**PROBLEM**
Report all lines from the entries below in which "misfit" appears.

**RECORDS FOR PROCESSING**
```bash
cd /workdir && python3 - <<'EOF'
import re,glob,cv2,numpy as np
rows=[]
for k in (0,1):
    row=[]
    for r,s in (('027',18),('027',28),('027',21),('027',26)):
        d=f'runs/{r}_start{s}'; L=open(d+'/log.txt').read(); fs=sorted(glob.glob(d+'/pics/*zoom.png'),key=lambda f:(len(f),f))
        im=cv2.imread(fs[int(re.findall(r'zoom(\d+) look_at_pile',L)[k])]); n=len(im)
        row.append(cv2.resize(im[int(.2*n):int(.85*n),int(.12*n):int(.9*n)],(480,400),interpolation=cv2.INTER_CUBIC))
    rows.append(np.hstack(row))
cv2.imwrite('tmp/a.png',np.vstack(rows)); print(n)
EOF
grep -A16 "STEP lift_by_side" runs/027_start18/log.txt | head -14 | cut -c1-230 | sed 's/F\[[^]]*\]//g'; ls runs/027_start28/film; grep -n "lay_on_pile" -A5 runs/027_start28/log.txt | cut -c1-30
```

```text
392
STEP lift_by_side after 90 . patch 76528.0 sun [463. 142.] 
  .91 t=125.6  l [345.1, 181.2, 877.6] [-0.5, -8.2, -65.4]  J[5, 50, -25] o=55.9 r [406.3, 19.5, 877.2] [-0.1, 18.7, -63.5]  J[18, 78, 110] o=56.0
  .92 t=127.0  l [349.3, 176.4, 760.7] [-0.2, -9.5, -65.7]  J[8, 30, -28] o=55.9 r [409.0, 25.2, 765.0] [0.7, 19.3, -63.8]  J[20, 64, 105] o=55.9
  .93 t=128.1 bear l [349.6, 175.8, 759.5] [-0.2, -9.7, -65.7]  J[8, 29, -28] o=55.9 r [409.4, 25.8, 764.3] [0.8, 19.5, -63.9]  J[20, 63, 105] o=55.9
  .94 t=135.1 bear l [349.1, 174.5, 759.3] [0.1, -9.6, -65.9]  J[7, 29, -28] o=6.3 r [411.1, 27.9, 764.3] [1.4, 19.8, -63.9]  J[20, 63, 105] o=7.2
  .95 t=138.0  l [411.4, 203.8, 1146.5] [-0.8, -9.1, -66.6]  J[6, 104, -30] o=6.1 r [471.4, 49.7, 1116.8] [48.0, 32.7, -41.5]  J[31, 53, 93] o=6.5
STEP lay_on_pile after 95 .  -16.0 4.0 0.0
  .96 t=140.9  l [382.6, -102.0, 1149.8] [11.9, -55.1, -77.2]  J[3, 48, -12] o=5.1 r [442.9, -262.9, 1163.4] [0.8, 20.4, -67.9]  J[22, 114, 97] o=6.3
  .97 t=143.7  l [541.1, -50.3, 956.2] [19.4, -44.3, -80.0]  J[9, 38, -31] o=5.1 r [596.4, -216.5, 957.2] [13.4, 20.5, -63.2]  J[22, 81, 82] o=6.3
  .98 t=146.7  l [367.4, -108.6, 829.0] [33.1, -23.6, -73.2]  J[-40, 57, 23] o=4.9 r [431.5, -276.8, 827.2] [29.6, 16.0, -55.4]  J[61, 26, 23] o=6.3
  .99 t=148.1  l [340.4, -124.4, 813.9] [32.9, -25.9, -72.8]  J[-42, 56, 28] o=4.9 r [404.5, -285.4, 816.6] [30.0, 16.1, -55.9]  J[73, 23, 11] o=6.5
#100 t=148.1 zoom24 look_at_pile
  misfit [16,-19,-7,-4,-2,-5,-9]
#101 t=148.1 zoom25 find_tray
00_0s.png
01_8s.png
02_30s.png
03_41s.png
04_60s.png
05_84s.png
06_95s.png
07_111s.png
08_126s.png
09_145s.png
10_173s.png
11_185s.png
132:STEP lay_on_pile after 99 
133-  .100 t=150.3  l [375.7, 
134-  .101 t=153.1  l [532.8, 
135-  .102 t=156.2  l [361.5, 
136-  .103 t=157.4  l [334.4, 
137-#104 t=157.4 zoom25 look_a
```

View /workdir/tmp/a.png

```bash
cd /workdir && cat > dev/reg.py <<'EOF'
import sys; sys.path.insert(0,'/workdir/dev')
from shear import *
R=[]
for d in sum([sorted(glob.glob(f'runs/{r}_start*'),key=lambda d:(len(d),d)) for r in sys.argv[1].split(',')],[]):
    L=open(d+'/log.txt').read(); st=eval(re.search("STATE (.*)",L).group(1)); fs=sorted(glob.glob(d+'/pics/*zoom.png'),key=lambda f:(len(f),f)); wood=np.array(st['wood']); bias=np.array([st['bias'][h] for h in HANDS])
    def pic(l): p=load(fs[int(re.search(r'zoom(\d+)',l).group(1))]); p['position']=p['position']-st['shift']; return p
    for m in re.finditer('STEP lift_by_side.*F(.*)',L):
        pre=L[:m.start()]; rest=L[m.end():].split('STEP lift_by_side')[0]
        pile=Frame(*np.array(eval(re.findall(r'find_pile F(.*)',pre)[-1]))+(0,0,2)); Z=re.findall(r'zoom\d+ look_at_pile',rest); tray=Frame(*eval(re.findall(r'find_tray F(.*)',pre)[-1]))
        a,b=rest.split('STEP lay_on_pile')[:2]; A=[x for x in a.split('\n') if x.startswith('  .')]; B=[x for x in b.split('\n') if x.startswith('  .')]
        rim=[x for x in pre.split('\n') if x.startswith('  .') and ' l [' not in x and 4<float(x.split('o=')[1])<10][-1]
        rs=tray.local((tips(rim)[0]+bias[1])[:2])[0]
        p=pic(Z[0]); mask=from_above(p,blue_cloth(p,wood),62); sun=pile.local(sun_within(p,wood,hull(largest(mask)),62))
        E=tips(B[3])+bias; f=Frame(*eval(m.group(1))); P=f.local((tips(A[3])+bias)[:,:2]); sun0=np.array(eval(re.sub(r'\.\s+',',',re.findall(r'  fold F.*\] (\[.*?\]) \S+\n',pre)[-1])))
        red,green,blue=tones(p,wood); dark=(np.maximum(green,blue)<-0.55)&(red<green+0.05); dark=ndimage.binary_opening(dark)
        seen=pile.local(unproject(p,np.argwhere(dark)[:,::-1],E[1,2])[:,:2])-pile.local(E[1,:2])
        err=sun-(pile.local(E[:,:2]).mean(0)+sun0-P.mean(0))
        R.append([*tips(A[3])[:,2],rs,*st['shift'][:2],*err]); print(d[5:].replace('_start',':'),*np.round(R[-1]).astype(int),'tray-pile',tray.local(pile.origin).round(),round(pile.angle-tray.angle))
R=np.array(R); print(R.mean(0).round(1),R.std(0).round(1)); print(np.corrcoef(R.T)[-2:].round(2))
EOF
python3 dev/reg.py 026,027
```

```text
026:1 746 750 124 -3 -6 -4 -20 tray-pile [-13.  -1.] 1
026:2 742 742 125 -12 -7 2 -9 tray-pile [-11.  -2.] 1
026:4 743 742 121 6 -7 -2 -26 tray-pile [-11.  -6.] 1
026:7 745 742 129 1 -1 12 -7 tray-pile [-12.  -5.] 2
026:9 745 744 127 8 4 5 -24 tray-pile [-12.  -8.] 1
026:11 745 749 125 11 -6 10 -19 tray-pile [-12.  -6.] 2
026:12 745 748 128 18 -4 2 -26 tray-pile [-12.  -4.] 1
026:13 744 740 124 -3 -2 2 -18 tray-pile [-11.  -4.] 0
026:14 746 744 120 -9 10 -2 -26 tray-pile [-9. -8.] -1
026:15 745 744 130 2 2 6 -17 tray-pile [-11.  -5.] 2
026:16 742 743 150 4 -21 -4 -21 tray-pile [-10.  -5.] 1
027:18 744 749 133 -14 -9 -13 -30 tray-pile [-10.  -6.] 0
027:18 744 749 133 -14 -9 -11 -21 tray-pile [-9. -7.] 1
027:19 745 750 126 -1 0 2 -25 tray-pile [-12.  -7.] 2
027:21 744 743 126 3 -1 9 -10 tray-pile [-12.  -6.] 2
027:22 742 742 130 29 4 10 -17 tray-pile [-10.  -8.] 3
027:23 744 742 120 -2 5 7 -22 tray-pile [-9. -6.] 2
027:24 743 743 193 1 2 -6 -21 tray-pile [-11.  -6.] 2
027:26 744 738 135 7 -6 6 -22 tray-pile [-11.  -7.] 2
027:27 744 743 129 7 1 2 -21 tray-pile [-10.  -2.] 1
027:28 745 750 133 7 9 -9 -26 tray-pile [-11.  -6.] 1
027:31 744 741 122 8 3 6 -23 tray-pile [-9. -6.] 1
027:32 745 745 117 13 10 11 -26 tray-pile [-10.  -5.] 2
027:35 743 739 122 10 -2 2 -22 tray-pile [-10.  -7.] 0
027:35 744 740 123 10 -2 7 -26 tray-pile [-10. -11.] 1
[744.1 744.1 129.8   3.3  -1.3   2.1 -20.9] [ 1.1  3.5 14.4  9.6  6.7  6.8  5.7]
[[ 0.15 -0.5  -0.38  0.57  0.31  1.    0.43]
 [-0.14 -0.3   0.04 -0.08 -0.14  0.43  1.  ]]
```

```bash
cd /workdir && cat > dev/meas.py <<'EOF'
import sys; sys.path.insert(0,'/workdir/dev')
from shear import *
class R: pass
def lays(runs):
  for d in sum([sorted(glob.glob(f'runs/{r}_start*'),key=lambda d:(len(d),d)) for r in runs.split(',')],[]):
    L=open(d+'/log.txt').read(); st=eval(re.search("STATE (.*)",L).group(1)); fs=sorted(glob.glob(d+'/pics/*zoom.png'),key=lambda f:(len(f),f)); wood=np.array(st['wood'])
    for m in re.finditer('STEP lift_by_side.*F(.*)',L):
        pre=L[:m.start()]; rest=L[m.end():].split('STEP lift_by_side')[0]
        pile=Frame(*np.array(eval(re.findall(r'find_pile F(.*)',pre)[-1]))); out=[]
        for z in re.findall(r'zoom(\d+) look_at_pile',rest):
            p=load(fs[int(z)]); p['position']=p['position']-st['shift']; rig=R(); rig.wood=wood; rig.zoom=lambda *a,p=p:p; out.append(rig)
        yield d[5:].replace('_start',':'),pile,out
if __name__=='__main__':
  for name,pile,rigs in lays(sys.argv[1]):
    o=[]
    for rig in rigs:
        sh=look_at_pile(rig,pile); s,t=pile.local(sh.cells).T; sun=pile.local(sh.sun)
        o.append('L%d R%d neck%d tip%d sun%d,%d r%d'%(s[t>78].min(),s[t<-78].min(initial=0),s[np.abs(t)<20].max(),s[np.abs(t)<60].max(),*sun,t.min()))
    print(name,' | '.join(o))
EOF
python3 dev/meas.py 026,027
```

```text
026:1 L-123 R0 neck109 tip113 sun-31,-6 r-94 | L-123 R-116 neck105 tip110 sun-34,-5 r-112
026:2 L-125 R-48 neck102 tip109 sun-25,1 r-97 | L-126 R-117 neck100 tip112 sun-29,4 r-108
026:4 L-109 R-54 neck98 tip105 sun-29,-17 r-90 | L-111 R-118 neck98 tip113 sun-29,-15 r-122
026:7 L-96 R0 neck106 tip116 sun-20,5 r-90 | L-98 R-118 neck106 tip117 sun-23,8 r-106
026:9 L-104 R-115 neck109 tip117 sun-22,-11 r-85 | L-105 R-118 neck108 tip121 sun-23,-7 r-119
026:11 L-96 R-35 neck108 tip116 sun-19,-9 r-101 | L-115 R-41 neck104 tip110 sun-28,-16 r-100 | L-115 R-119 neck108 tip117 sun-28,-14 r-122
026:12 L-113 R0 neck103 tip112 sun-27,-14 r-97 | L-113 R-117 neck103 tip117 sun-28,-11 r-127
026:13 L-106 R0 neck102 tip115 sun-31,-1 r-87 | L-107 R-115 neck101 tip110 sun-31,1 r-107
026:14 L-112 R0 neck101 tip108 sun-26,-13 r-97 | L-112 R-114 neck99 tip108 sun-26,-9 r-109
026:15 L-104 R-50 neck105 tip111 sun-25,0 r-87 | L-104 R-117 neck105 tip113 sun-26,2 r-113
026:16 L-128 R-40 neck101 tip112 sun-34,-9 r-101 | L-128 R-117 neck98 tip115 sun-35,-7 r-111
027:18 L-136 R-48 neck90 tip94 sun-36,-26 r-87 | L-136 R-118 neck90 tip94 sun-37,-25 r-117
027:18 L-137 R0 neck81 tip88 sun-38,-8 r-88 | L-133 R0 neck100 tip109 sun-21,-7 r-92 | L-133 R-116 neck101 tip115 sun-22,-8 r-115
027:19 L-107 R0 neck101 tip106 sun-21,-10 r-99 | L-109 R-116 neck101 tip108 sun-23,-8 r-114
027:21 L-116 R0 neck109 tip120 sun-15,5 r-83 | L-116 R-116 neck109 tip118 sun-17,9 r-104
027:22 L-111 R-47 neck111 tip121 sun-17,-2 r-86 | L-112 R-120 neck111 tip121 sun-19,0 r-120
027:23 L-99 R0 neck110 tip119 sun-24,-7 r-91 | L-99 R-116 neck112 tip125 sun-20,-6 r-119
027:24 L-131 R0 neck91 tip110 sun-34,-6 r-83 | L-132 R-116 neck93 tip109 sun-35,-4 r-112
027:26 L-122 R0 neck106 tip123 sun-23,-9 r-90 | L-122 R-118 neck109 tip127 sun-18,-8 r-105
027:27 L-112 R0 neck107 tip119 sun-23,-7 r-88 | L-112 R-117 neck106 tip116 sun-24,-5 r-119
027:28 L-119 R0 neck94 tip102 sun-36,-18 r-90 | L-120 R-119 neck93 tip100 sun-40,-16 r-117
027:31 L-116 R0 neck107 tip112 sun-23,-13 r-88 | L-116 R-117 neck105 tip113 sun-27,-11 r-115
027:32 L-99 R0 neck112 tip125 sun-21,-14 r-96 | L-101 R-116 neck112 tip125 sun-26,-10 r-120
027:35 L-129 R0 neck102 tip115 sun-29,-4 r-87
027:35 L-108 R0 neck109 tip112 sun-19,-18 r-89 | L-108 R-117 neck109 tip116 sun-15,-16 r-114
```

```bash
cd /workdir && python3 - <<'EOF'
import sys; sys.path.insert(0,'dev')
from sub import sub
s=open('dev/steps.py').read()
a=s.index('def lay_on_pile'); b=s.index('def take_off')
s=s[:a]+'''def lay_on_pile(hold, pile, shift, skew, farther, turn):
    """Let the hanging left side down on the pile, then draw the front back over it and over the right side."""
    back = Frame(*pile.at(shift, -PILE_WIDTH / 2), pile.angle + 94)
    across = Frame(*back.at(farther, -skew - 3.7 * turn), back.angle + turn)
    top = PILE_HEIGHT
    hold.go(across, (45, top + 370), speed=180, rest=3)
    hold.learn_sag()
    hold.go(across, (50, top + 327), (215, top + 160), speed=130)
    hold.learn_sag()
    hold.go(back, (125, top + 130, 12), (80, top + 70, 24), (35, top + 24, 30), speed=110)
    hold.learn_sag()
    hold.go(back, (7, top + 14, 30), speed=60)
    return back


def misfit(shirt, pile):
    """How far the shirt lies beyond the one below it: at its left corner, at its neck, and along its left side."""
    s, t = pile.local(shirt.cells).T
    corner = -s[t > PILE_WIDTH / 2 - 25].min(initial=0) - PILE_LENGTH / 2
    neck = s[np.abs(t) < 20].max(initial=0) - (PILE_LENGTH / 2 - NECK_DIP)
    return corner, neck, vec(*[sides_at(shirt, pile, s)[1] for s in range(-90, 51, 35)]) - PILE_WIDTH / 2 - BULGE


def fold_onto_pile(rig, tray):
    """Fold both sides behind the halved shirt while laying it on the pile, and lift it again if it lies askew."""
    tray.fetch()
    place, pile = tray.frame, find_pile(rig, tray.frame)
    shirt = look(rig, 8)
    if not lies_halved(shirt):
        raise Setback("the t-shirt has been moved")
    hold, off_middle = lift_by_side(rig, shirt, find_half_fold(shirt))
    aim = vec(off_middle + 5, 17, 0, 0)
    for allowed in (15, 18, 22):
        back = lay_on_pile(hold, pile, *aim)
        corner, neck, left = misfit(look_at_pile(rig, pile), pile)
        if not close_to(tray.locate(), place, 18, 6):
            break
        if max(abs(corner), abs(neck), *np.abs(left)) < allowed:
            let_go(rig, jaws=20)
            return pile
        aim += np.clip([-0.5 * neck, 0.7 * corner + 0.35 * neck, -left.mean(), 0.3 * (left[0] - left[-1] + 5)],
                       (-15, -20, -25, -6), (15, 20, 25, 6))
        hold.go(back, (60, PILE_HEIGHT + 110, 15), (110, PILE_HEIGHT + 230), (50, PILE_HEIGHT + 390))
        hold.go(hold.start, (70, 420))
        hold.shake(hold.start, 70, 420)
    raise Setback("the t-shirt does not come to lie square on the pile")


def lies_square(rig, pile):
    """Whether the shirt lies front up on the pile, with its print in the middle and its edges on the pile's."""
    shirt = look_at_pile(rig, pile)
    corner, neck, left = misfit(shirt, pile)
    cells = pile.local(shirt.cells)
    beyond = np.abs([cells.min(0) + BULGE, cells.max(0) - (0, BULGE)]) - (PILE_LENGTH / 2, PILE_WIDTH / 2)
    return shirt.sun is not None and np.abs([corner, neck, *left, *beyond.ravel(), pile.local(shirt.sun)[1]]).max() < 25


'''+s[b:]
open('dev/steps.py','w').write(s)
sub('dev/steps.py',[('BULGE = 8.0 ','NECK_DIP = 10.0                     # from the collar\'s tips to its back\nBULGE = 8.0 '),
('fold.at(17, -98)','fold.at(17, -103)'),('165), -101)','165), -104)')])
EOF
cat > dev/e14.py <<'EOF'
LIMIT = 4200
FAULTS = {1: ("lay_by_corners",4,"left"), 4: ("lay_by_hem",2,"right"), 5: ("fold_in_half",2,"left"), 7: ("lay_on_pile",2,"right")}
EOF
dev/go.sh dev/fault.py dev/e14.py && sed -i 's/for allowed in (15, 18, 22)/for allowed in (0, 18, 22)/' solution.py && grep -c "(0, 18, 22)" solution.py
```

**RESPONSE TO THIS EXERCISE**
  misfit [16,-19,-7,-4,-2,-5,-9]
def misfit(shirt, pile):
        corner, neck, left = misfit(look_at_pile(rig, pile), pile)
    corner, neck, left = misfit(shirt, pile)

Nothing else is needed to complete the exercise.